Cameroun : le camp national de la jeunesse 2026 forme les jeunes aux enjeux électoraux

Le gouvernement camerounais a procédé, le 4 janvier 2026, au lancement officiel de la 60e édition du camp national de la jeunesse. La cérémonie d’ouverture s’est tenue sur le campus de l’université de Yaoundé I, sous la présidence du ministre de la Jeunesse et de l’Éducation civique, Mounouna Foutsou.
Un cadre stratégique pour la cohésion sociale
Cet événement s’inscrit dans le cadre de la célébration de la fête nationale de la jeunesse, dont les activités ont débuté le 1er février. L’édition 2026 est placée sous le thème « Jeunesse au cœur des grandes espérances pour un Cameroun uni, stable et prospère ». Dans son allocution, le ministre Foutsou a présenté ce rassemblement comme un outil essentiel de promotion de l’unité nationale et de prévention des conflits.
Il a décrit le camp comme un espace républicain dédié à l’apprentissage des valeurs civiques, notamment le respect de la diversité, de la loi et de l’intérêt général. Cette initiative intervient à un moment où les autorités affirment vouloir renforcer l’implication des jeunes dans les processus décisionnels et le développement du pays.
Préparation aux rendez-vous électoraux de 2026
L’action gouvernementale vise, selon le ministre, à éveiller la conscience de la jeunesse aux fondamentaux de la démocratie. Il a souligné que celle-ci ne se limite pas à l’acte de vote, mais englobe également la culture de la paix, la tolérance et le respect des institutions.
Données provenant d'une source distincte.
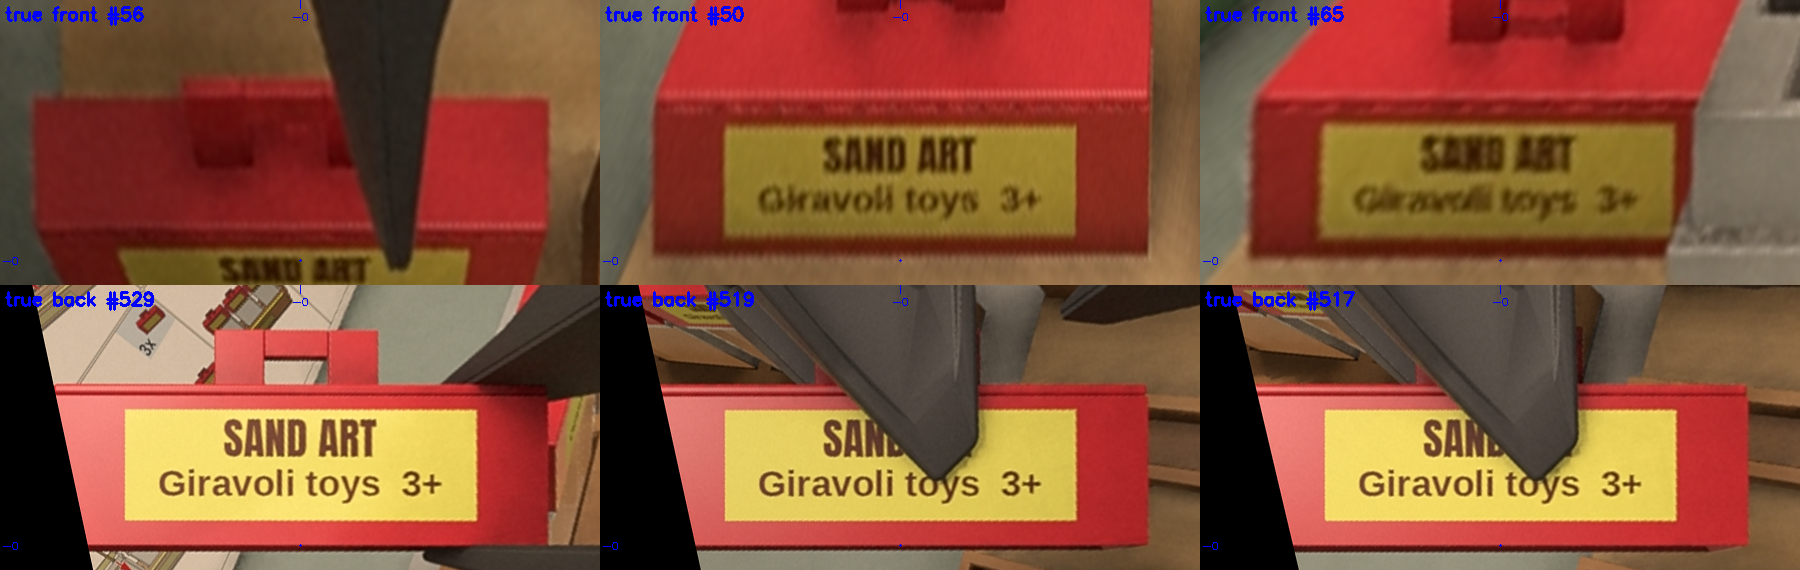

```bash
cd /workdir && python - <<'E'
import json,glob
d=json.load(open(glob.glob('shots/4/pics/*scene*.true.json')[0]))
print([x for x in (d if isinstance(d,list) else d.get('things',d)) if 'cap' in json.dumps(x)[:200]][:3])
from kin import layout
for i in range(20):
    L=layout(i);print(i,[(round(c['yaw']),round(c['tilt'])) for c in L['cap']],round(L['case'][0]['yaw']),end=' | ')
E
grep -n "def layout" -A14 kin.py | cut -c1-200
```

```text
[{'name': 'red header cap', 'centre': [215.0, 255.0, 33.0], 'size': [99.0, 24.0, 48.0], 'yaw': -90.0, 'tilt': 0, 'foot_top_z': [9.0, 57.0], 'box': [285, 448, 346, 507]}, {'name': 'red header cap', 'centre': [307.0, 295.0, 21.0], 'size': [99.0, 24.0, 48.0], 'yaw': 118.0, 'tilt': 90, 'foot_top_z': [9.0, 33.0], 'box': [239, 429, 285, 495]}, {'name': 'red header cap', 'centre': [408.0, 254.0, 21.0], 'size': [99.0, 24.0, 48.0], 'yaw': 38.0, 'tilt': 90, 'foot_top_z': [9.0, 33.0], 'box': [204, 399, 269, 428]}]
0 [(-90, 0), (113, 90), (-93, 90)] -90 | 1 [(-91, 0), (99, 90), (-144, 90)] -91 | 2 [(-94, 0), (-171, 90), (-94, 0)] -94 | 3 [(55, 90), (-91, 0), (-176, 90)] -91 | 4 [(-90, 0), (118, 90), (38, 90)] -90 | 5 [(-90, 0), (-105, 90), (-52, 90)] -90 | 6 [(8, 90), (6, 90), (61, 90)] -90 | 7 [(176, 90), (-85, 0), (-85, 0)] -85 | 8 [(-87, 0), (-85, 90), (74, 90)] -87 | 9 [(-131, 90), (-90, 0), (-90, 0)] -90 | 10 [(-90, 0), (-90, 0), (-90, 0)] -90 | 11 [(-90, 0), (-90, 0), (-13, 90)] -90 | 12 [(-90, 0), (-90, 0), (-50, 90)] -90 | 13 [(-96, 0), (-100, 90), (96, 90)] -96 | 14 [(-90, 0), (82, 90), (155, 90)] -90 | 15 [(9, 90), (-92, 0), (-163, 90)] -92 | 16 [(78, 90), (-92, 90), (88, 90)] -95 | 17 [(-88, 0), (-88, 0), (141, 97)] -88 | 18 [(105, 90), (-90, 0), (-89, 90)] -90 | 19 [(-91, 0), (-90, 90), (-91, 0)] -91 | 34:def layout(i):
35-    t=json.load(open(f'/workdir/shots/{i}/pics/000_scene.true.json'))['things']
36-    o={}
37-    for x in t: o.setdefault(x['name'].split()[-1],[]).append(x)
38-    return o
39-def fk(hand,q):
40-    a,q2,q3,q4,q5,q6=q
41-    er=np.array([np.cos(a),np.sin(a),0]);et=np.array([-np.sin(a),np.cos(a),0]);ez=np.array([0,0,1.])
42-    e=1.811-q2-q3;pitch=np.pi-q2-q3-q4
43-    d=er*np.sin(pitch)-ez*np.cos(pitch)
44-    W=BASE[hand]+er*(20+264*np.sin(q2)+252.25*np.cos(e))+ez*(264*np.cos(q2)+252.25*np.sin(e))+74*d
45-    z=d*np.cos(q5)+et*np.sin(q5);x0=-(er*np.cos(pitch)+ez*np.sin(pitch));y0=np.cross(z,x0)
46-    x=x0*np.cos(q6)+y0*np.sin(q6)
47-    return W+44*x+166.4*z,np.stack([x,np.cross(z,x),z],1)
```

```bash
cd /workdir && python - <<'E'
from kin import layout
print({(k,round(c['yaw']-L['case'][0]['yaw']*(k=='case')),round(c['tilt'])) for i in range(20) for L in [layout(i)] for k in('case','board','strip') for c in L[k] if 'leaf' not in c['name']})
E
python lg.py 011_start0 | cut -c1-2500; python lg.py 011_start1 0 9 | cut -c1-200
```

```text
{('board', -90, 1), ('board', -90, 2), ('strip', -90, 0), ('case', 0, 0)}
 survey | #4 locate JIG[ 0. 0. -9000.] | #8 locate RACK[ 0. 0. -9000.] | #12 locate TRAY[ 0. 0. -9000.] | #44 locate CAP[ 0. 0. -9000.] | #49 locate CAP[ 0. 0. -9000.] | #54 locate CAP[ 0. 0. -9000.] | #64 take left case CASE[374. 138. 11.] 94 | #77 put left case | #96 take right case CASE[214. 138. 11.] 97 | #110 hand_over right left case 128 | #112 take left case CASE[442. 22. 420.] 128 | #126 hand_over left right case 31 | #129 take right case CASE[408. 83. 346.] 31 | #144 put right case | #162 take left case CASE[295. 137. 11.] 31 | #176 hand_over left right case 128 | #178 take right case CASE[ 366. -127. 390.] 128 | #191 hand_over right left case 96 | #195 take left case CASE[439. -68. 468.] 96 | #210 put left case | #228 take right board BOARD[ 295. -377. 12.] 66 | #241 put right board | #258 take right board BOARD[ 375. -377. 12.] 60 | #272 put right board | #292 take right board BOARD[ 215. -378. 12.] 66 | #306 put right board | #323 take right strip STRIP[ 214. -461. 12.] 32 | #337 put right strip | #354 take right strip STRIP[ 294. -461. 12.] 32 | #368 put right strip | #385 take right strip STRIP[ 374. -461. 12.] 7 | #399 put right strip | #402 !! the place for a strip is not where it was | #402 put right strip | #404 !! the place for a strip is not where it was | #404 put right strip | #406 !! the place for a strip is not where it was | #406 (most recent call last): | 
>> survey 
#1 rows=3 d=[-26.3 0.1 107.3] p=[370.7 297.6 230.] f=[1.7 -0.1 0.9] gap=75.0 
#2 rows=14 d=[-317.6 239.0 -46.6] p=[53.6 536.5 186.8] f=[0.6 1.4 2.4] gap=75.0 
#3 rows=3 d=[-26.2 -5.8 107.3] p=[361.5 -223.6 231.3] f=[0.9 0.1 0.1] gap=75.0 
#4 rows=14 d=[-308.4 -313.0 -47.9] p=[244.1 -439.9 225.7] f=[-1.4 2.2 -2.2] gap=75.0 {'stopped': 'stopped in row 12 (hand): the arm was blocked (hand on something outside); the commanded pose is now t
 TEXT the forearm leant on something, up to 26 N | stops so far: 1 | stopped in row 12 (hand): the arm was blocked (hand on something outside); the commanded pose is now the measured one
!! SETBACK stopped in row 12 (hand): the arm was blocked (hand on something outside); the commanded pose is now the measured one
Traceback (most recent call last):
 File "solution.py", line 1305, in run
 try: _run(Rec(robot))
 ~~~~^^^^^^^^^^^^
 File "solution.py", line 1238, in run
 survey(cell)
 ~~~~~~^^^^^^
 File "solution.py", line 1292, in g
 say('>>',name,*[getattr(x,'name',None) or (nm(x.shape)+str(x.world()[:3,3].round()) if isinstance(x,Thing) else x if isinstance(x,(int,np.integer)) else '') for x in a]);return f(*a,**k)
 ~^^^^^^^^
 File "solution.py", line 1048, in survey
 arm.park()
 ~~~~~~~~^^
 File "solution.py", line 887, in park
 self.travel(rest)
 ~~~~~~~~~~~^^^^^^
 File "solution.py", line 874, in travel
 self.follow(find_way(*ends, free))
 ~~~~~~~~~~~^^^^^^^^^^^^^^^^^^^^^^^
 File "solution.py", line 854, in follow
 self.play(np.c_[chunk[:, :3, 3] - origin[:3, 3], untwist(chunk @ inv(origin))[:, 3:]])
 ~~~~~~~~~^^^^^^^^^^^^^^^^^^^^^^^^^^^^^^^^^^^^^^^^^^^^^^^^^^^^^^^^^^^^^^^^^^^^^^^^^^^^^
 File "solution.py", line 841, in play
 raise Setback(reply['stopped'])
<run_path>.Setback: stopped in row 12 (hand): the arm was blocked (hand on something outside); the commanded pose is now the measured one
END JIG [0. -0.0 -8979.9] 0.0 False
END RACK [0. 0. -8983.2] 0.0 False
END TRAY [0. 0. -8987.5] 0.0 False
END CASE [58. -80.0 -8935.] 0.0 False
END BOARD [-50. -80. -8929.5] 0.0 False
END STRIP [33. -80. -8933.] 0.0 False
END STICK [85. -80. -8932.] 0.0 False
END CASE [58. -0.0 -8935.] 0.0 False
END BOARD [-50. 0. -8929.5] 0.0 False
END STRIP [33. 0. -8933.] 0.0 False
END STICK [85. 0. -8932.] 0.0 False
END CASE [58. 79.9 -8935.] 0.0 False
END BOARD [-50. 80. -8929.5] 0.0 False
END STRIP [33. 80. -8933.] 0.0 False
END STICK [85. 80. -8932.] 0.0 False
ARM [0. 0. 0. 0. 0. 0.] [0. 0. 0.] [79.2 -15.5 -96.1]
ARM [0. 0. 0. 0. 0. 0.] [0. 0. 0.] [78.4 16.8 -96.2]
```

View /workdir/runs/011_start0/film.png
Le rejet de la manipulation, de la violence et des discours de haine a également été mis en avant.
Le thème spécifique du camp, « Changeons notre mentalité pour un futur meilleur », oriente directement la formation vers les prochains scrutins. Le ministère prépare ainsi les participants aux élections législatives et municipales prévues en 2026. L’objectif est également de les outiller pour qu’ils puissent tirer parti des programmes présidentiels annoncés pour le septennat en cours.
À l’issue de cette formation, les jeunes devraient devenir des relais éducatifs au sein de leurs communautés, notamment en période électorale. L’ambition est d’en faire des ambassadeurs des principes de paix, de civisme et d’intégration nationale.